The bearable lightness of being
By Ken Dafoe
If age is a state of mind, then weight is a state of mindfulness. That's not being clever. In 18 months, I have lost 115 pounds. Almost half of who I was. That's not being clever either, it's a rounding of the truth. There are a lot of lies you tell yourself while you try to lose weight. Some helpful, some not so much. Let me share three key ones that I've had to come to terms with.
Lie number one: things will change when I am thinner.
The only thing I have done is lose weight. I don't look like George Clooney, and I don't have a new life. When people say, "You must feel so much better," I reply, "No, I feel so much less." Not the same thing. I spent dozens of years being big. I still wear big shirts because that's what I'm comfortable in. And when I walk, I'm not sure how to swing my arms.
It's going to take me more time to understand what I look like. And that's the thing. Weight loss is about what I look like. Not who I am. The confusion of the two is what causes grief. I work hard on keeping that perspective.
Don't ask how I did it because I don't know. I can tell you the mechanics — the slow, banal changes (always choose the small plate, count calories until you understand how much you eat, drink more water, exercise) — but this is like telling you the components of a car without explaining how it works.
The diet books all reassured me that I had a problem with food. But I didn't have a problem with food. I like food. I had a problem with hunger. There is pain in hunger and I couldn't tolerate that pain. I could take arthritic knees. And kidney stones. But hunger was a pain with only one solution and that was to eat it away. So I did. Continuously, and for years. I got to the point where I forgot what hunger felt like because I was always eating to avoid it. I was able to lose weight only when I changed how much hunger I could bear. That was patience, and a lot of internal bargaining. And that struggle happened long before any weight came off.
Lie number two: I will never go back to how I was before.
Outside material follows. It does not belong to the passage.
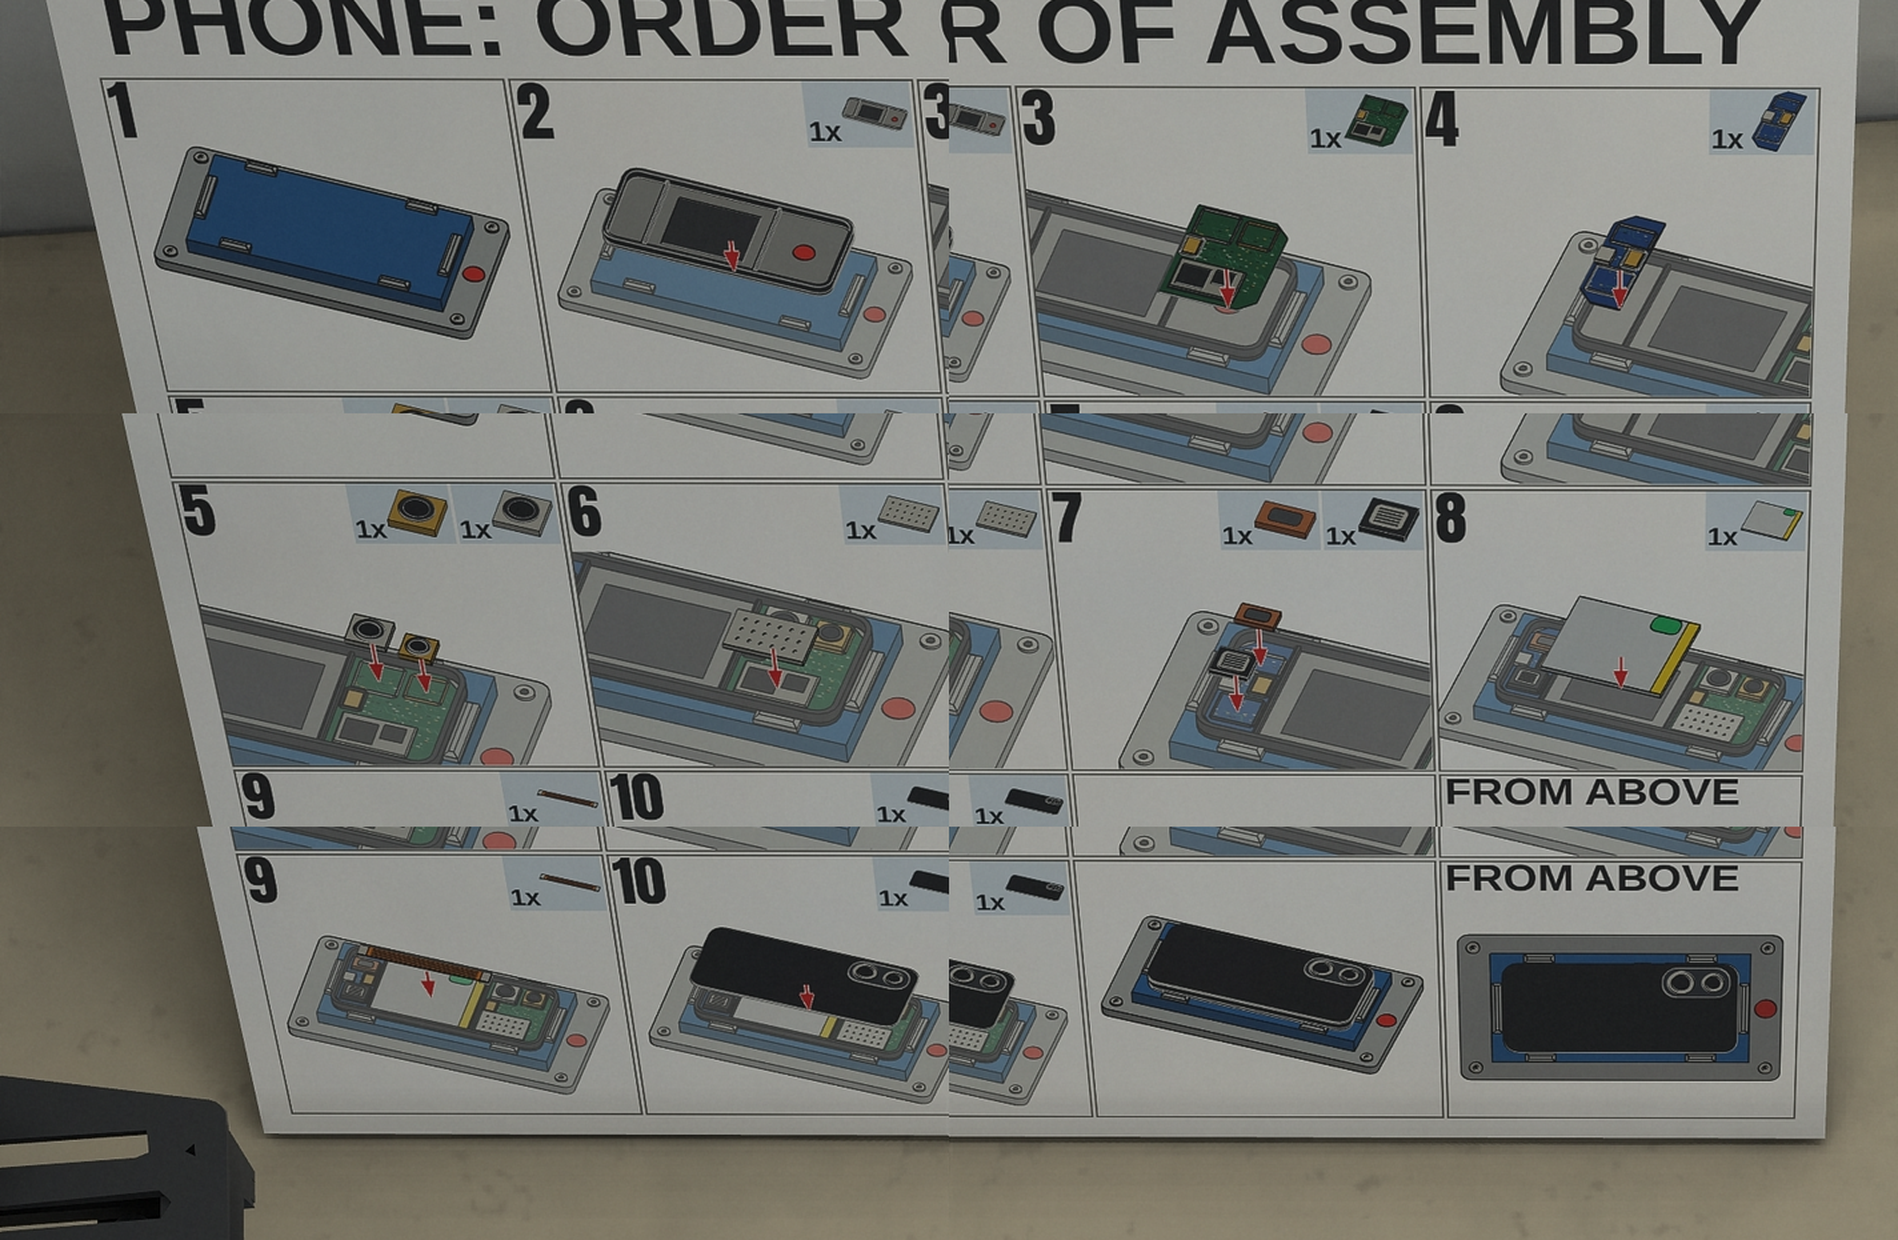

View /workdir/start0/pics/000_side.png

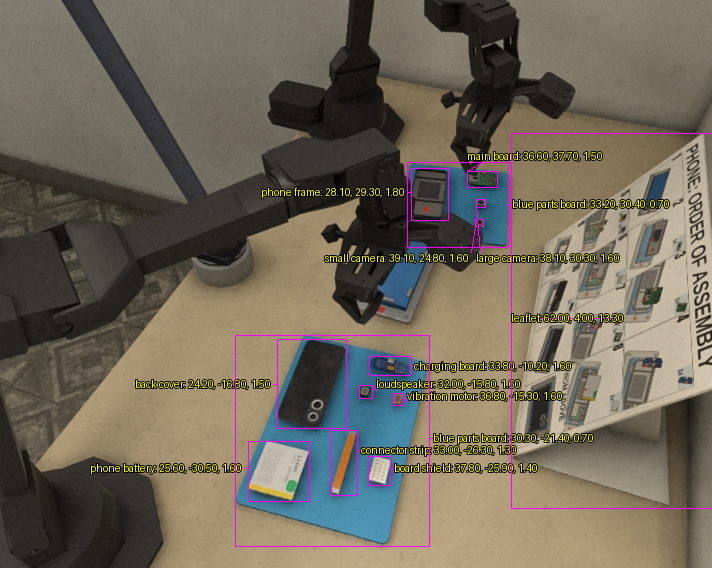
Statistically, I may. Regress to my mean. And then some more. I read articles about weight regain after significant weight loss and this worries me. I keep my big clothes in the back of the closet. I know I should throw them away, like a second skin, a moulted skin (which, I admit, may be reaching for a metaphor), because there is no safety in numbers with weight loss. Numbers are destructive. Pounds, grams, inches, size, steps, scales — all these measures persecuted me because they always, and I mean always, contradicted my expectations. So this time, I did away with numbers. All but one. I used a calorie counting app because I needed to understand how food choice mattered. I had to know how what I ate affected me physically. I know that sounds juvenile, but when you spend your life eating to avoid hunger, you don't spend much time worrying about what you eat.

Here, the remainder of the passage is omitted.